COMPENSATION PHILOSOPHY AND OBJECTIVE
The philosophical basis of the compensation program is to pay for
performance and the level of responsibility of an individual's position. The
Committee finds greatest value in executives who possess the ability to
implement the Company's business plans as well as to react to unanticipated
external factors that can have a significant impact on corporate performance.
Compensation decisions for all executives, including the Named Executive
Officers, are based on the same criteria. These include quantitative factors
that reflect improvements in the Company's short and long-term financial
performance, as well as qualitative factors which reflect the strength of the
Company over the long term, such as demonstrated leadership skills and the
ability to deal quickly and effectively with difficulties which sometimes arise.
The Committee believes that compensation of Vacu-dry's key executives
should:
1. Link rewards to business results and stockholder returns;
2. Encourage creation of stockholder value and achievement of strategic
objectives;
3. Maintain an appropriate balance between base salary and short-and
long-term incentive opportunity;
4. Attract and retain, on a long-term basis, highly qualified executive
personnel; and
5. Provide total compensation opportunity that is competitive with that
provided by competitors in the food processing industry, taking into
account relative company size and performance as well as individual
responsibilities and performance.
KEY ELEMENTS OF EXECUTIVE COMPENSATION
Vacu-dry's executive compensation program consists of three elements: Base
Salary, Short-Term Incentives and Long-Term Incentives. Payout of short-term
incentives depends on corporate performance. Payout of the long-term incentives
depends on performance of Vacu-dry stock.
BASE SALARY. A competitive base salary is crucial to support the
philosophy of management development and career orientation of executives.
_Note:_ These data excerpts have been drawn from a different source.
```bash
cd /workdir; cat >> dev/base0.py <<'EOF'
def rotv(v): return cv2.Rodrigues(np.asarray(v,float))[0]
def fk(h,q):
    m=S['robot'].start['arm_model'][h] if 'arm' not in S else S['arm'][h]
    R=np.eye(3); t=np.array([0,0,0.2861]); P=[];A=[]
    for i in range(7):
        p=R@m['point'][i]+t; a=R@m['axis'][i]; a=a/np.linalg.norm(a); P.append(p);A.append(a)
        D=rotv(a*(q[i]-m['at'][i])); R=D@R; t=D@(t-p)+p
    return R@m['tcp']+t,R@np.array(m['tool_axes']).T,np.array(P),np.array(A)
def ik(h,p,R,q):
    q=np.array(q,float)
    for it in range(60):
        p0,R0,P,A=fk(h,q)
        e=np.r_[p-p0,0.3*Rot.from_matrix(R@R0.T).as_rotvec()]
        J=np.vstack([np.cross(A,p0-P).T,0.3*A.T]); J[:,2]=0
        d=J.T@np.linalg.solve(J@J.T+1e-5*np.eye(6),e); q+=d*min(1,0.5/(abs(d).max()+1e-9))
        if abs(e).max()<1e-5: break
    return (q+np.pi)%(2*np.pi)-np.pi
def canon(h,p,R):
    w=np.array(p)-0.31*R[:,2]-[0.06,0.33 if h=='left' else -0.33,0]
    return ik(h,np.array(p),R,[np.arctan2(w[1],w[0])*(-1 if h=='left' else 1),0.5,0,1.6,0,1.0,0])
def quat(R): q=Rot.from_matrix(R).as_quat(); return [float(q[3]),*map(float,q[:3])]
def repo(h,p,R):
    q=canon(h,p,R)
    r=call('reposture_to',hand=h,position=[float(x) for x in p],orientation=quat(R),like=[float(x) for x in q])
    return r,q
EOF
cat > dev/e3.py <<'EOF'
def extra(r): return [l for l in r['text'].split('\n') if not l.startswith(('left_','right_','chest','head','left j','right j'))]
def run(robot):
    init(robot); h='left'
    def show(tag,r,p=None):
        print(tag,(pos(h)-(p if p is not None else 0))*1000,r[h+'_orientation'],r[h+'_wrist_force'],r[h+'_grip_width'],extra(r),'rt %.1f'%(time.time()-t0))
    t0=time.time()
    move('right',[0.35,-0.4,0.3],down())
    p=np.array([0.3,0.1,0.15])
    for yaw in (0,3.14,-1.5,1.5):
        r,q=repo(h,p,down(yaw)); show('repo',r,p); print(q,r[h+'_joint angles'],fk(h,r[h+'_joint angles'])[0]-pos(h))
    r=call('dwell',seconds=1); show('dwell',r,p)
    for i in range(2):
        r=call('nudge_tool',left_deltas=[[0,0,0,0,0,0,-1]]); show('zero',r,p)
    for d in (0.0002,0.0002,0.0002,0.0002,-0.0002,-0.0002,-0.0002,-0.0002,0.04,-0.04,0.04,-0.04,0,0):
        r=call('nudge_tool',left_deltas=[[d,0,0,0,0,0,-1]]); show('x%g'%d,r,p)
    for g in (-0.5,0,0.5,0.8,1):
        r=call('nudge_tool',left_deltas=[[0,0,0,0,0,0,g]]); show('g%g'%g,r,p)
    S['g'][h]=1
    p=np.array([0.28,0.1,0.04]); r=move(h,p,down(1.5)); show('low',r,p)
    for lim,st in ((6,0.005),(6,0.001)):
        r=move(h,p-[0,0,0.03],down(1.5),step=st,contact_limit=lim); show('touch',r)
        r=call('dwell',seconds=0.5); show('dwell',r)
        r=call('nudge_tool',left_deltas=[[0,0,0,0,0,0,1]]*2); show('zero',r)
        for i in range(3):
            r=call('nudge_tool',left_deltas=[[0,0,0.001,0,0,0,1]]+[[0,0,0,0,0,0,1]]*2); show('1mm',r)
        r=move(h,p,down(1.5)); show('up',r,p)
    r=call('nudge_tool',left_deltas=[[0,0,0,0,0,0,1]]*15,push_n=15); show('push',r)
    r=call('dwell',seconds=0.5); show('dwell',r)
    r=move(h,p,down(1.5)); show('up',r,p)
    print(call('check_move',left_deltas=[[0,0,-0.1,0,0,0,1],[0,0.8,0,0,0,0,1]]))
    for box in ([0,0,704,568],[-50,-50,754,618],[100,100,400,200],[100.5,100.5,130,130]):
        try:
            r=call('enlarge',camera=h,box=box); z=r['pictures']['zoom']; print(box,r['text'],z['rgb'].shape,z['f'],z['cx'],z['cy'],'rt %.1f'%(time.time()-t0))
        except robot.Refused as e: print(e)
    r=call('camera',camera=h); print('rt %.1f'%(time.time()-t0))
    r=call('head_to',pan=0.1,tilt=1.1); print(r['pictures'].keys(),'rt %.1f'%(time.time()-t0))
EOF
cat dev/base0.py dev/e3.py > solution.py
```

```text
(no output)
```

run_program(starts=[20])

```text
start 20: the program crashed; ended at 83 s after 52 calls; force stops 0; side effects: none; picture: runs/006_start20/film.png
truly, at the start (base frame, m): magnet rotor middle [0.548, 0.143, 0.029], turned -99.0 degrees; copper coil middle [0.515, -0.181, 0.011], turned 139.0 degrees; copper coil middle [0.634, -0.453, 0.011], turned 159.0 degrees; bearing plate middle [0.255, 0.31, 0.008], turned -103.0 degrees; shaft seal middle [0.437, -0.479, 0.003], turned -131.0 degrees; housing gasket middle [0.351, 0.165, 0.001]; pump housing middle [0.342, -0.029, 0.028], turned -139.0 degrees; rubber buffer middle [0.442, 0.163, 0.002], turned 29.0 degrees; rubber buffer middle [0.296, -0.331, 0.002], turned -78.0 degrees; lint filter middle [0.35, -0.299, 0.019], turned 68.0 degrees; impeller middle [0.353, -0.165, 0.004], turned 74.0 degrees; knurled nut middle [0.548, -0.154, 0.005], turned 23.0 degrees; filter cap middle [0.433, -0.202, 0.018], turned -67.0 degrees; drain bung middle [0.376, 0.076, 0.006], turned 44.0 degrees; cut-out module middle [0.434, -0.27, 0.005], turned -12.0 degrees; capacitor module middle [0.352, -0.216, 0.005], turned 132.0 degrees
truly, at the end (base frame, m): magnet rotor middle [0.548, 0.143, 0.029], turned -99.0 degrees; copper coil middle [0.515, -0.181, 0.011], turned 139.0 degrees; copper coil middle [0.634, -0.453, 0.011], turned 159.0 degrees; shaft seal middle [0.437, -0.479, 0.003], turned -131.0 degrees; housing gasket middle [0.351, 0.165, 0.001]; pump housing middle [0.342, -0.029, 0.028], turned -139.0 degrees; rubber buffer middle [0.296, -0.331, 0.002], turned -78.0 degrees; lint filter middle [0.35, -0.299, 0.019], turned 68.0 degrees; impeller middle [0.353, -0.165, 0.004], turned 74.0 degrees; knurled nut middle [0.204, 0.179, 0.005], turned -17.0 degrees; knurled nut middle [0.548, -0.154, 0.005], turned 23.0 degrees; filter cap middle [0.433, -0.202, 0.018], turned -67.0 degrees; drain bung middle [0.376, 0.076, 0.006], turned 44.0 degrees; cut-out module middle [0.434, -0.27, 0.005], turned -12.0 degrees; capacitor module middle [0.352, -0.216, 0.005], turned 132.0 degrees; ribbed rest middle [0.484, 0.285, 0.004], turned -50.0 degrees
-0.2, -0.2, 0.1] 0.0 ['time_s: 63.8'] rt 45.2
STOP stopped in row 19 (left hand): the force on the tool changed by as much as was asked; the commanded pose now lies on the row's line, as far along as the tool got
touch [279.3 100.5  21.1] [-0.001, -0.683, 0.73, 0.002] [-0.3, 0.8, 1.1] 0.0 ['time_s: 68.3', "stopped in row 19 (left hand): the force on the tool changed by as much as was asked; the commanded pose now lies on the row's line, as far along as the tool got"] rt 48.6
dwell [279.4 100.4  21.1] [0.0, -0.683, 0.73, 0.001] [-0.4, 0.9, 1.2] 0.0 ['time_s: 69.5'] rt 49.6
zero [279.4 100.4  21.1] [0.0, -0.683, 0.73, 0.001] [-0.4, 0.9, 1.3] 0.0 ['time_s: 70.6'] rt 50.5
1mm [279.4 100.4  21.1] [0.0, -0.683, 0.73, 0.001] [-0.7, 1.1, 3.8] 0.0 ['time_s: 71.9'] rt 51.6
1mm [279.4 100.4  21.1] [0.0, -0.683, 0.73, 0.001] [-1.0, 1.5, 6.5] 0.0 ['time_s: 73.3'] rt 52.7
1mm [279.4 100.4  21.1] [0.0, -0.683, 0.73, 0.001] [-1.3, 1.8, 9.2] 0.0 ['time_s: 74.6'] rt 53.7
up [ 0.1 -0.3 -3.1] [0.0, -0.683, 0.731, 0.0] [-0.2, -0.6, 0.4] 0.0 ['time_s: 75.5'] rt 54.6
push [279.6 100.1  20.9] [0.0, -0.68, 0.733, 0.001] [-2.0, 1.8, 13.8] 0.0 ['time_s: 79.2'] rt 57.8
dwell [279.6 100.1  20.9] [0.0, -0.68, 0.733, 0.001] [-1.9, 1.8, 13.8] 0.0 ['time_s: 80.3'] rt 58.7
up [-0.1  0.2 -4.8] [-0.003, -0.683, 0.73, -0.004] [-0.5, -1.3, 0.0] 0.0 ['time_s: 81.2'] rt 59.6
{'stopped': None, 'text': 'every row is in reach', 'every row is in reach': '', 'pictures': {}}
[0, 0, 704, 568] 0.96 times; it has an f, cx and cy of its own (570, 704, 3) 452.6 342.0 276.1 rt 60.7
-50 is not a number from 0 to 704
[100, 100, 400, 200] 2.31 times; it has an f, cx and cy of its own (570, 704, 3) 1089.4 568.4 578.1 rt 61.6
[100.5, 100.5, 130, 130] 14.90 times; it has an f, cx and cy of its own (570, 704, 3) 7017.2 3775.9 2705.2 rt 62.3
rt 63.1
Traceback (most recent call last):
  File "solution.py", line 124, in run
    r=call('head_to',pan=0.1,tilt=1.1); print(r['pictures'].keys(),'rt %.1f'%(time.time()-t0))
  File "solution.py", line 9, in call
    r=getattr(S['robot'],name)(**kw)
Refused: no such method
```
Salaries are targeted to pay level with the Company's competitors and companies
having similar capitalization, revenues, etc. Executive salaries are reviewed
annually. Assessment of an individual's relative performance is made annually
based on a number of quantitative factors such as stock price, earnings and
revenues, as well as qualitative factors which include initiative, business
judgment, technical expertise, and management skills. In 1995, the Company
implemented a salary freeze in response to reduced sales and profits which
lasted until fiscal 1997.
SHORT-TERM INCENTIVE. Short-term awards to executives are made in cash
to recognize contributions to the Company's business during the past year. The
Company maintains a Bonus Plan as an incentive for executive officers of the
Company. The bonus an executive receives is dependent on individual performance
and level of responsibility.
LONG-TERM INCENTIVE. Long-term incentive awards provided by
shareholder-approved compensation programs are designed to develop and maintain
strong management through share appreciation awards. The Company's 1985 Stock
Appreciation Rights Plan creates incentives for executives and other key
employees by providing them with an opportunity to indirectly participate in the
appreciation in the market value of the Company's common stock.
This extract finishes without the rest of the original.